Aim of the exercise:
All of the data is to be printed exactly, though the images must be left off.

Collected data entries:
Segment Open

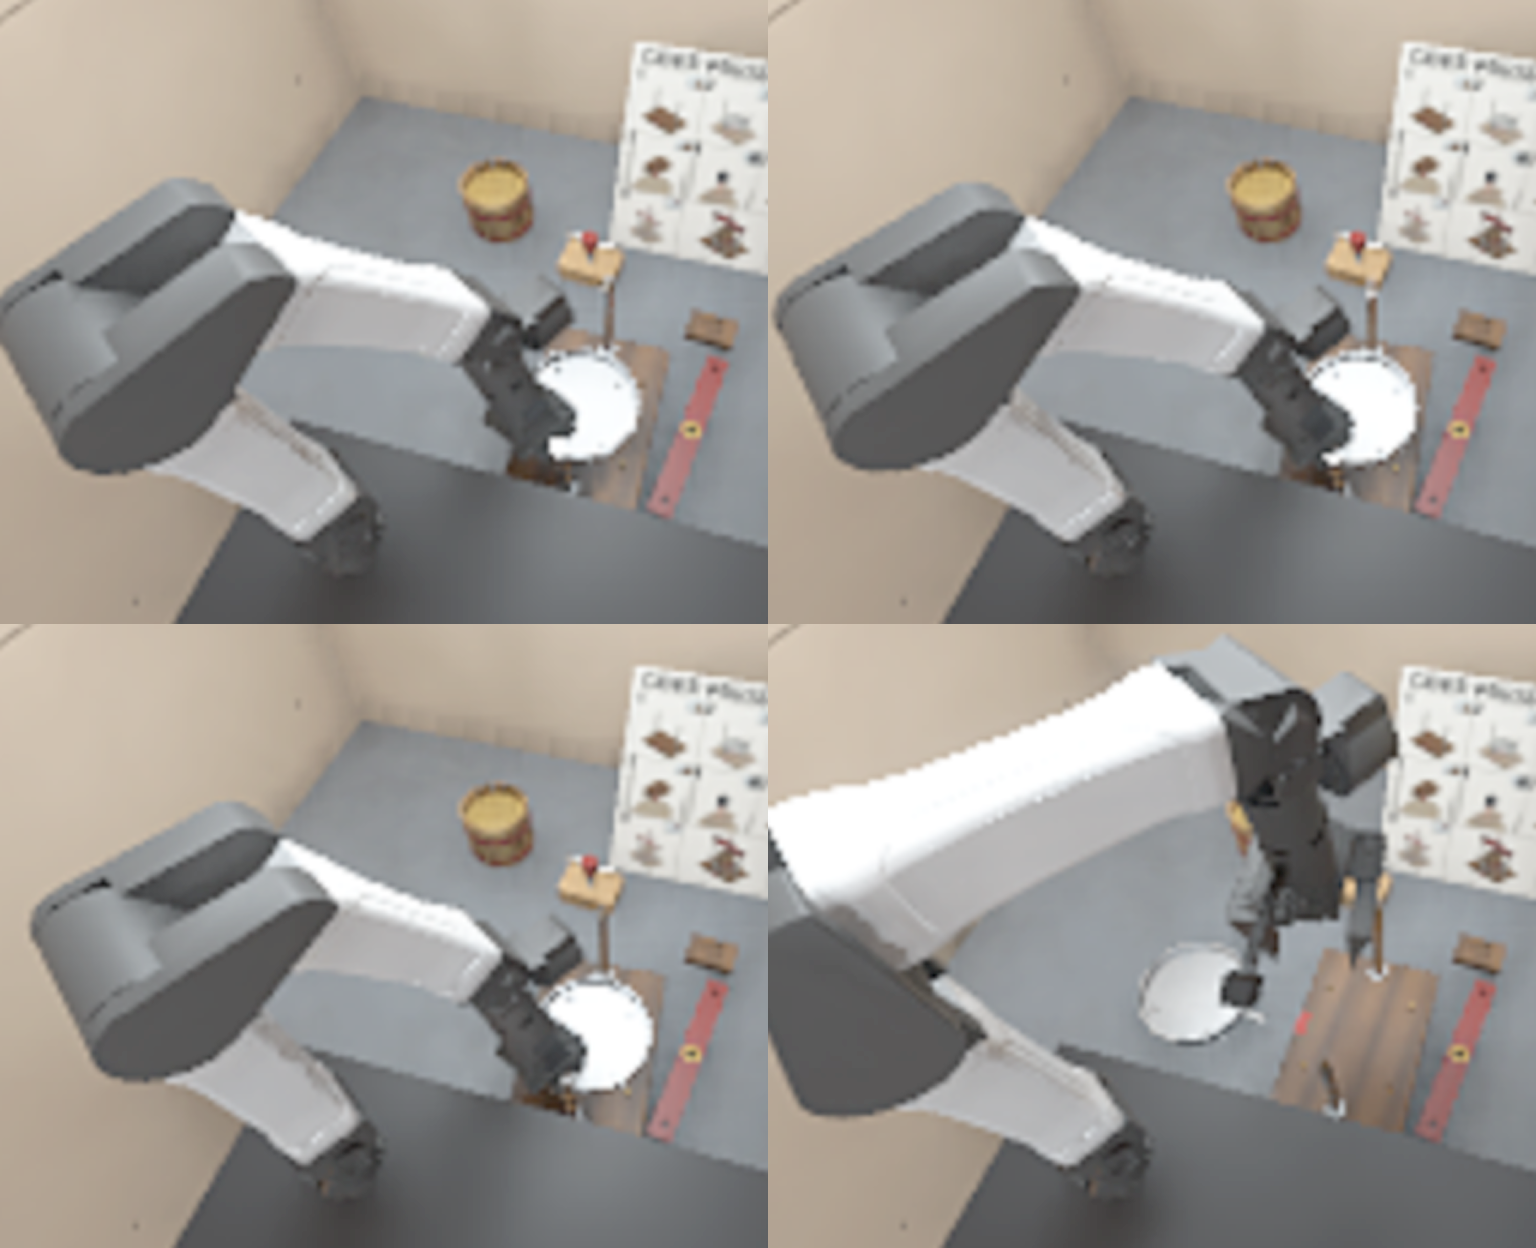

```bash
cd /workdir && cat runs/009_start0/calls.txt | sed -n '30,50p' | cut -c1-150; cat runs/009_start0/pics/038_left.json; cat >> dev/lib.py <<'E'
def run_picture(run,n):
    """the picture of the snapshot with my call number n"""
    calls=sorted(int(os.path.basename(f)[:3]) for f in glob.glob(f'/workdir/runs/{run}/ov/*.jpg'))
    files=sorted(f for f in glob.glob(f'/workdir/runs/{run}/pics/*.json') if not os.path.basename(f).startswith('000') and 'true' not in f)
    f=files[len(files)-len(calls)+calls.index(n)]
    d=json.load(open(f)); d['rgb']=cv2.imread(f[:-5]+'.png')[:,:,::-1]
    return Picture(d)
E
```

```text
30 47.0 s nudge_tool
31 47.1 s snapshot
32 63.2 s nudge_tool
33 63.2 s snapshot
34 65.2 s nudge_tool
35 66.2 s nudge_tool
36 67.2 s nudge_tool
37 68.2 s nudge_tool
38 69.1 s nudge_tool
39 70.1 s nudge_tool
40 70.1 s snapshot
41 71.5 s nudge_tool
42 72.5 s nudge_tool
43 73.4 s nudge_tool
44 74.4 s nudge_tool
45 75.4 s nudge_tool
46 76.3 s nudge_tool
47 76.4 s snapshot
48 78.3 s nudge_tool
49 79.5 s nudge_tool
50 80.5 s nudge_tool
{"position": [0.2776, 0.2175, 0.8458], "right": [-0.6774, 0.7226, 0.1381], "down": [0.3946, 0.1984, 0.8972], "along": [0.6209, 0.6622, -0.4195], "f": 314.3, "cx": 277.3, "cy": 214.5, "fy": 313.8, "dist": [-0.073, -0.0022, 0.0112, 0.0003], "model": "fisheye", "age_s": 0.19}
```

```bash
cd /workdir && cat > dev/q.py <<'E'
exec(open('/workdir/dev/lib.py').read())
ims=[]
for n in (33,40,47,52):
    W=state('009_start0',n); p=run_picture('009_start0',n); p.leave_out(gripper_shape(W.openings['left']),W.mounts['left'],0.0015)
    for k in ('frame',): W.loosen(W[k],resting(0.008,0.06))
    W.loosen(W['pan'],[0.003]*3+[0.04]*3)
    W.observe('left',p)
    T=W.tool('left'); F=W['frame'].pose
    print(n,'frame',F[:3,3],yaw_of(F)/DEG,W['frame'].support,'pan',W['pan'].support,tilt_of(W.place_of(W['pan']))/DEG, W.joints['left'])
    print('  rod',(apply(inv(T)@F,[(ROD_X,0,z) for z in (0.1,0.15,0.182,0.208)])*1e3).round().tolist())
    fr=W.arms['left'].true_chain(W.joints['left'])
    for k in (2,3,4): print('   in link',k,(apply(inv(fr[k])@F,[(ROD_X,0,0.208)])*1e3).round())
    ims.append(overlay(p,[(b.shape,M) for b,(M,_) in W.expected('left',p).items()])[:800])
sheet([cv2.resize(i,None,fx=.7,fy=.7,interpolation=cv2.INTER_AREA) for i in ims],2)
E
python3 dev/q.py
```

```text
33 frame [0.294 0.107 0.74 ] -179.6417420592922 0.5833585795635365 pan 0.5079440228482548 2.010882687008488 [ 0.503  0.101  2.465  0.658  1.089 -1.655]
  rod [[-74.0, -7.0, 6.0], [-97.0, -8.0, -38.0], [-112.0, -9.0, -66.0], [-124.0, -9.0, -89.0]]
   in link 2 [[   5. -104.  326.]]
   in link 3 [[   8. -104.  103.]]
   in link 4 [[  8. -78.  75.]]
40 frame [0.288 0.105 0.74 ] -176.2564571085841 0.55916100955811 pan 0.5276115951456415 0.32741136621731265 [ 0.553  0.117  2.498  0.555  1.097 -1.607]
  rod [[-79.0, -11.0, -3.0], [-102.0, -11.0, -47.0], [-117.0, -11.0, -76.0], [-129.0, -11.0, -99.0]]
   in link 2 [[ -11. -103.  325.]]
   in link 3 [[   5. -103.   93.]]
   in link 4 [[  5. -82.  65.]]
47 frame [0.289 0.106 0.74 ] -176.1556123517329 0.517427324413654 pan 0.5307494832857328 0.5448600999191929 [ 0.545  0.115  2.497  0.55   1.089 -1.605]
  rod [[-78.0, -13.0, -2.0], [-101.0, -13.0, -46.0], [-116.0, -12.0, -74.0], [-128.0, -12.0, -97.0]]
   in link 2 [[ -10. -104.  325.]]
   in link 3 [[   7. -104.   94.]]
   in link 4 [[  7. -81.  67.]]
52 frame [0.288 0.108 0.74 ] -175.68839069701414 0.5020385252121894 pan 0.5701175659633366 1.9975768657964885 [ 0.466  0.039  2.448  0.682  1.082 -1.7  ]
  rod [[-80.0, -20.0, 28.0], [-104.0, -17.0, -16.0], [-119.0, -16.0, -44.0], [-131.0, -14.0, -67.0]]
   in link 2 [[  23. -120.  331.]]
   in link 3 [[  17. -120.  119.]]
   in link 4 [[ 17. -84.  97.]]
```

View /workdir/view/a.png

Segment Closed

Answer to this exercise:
```bash
cd /workdir && cat runs/009_start0/calls.txt | sed -n '30,50p' | cut -c1-150; cat runs/009_start0/pics/038_left.json; cat >> dev/lib.py <<'E'
def run_picture(run,n):
    """the picture of the snapshot with my call number n"""
    calls=sorted(int(os.path.basename(f)[:3]) for f in glob.glob(f'/workdir/runs/{run}/ov/*.jpg'))
    files=sorted(f for f in glob.glob(f'/workdir/runs/{run}/pics/*.json') if not os.path.basename(f).startswith('000') and 'true' not in f)
    f=files[len(files)-len(calls)+calls.index(n)]
    d=json.load(open(f)); d['rgb']=cv2.imread(f[:-5]+'.png')[:,:,::-1]
    return Picture(d)
E
```

```text
30 47.0 s nudge_tool
31 47.1 s snapshot
32 63.2 s nudge_tool
33 63.2 s snapshot
34 65.2 s nudge_tool
35 66.2 s nudge_tool
36 67.2 s nudge_tool
37 68.2 s nudge_tool
38 69.1 s nudge_tool
39 70.1 s nudge_tool
40 70.1 s snapshot
41 71.5 s nudge_tool
42 72.5 s nudge_tool
43 73.4 s nudge_tool
44 74.4 s nudge_tool
45 75.4 s nudge_tool
46 76.3 s nudge_tool
47 76.4 s snapshot
48 78.3 s nudge_tool
49 79.5 s nudge_tool
50 80.5 s nudge_tool
{"position": [0.2776, 0.2175, 0.8458], "right": [-0.6774, 0.7226, 0.1381], "down": [0.3946, 0.1984, 0.8972], "along": [0.6209, 0.6622, -0.4195], "f": 314.3, "cx": 277.3, "cy": 214.5, "fy": 313.8, "dist": [-0.073, -0.0022, 0.0112, 0.0003], "model": "fisheye", "age_s": 0.19}
```

```bash
cd /workdir && cat > dev/q.py <<'E'
exec(open('/workdir/dev/lib.py').read())
ims=[]
for n in (33,40,47,52):
    W=state('009_start0',n); p=run_picture('009_start0',n); p.leave_out(gripper_shape(W.openings['left']),W.mounts['left'],0.0015)
    for k in ('frame',): W.loosen(W[k],resting(0.008,0.06))
    W.loosen(W['pan'],[0.003]*3+[0.04]*3)
    W.observe('left',p)
    T=W.tool('left'); F=W['frame'].pose
    print(n,'frame',F[:3,3],yaw_of(F)/DEG,W['frame'].support,'pan',W['pan'].support,tilt_of(W.place_of(W['pan']))/DEG, W.joints['left'])
    print('  rod',(apply(inv(T)@F,[(ROD_X,0,z) for z in (0.1,0.15,0.182,0.208)])*1e3).round().tolist())
    fr=W.arms['left'].true_chain(W.joints['left'])
    for k in (2,3,4): print('   in link',k,(apply(inv(fr[k])@F,[(ROD_X,0,0.208)])*1e3).round())
    ims.append(overlay(p,[(b.shape,M) for b,(M,_) in W.expected('left',p).items()])[:800])
sheet([cv2.resize(i,None,fx=.7,fy=.7,interpolation=cv2.INTER_AREA) for i in ims],2)
E
python3 dev/q.py
```

```text
33 frame [0.294 0.107 0.74 ] -179.6417420592922 0.5833585795635365 pan 0.5079440228482548 2.010882687008488 [ 0.503  0.101  2.465  0.658  1.089 -1.655]
  rod [[-74.0, -7.0, 6.0], [-97.0, -8.0, -38.0], [-112.0, -9.0, -66.0], [-124.0, -9.0, -89.0]]
   in link 2 [[   5. -104.  326.]]
   in link 3 [[   8. -104.  103.]]
   in link 4 [[  8. -78.  75.]]
40 frame [0.288 0.105 0.74 ] -176.2564571085841 0.55916100955811 pan 0.5276115951456415 0.32741136621731265 [ 0.553  0.117  2.498  0.555  1.097 -1.607]
  rod [[-79.0, -11.0, -3.0], [-102.0, -11.0, -47.0], [-117.0, -11.0, -76.0], [-129.0, -11.0, -99.0]]
   in link 2 [[ -11. -103.  325.]]
   in link 3 [[   5. -103.   93.]]
   in link 4 [[  5. -82.  65.]]
47 frame [0.289 0.106 0.74 ] -176.1556123517329 0.517427324413654 pan 0.5307494832857328 0.5448600999191929 [ 0.545  0.115  2.497  0.55   1.089 -1.605]
  rod [[-78.0, -13.0, -2.0], [-101.0, -13.0, -46.0], [-116.0, -12.0, -74.0], [-128.0, -12.0, -97.0]]
   in link 2 [[ -10. -104.  325.]]
   in link 3 [[   7. -104.   94.]]
   in link 4 [[  7. -81.  67.]]
52 frame [0.288 0.108 0.74 ] -175.68839069701414 0.5020385252121894 pan 0.5701175659633366 1.9975768657964885 [ 0.466  0.039  2.448  0.682  1.082 -1.7  ]
  rod [[-80.0, -20.0, 28.0], [-104.0, -17.0, -16.0], [-119.0, -16.0, -44.0], [-131.0, -14.0, -67.0]]
   in link 2 [[  23. -120.  331.]]
   in link 3 [[  17. -120.  119.]]
   in link 4 [[ 17. -84.  97.]]
```

View /workdir/view/a.png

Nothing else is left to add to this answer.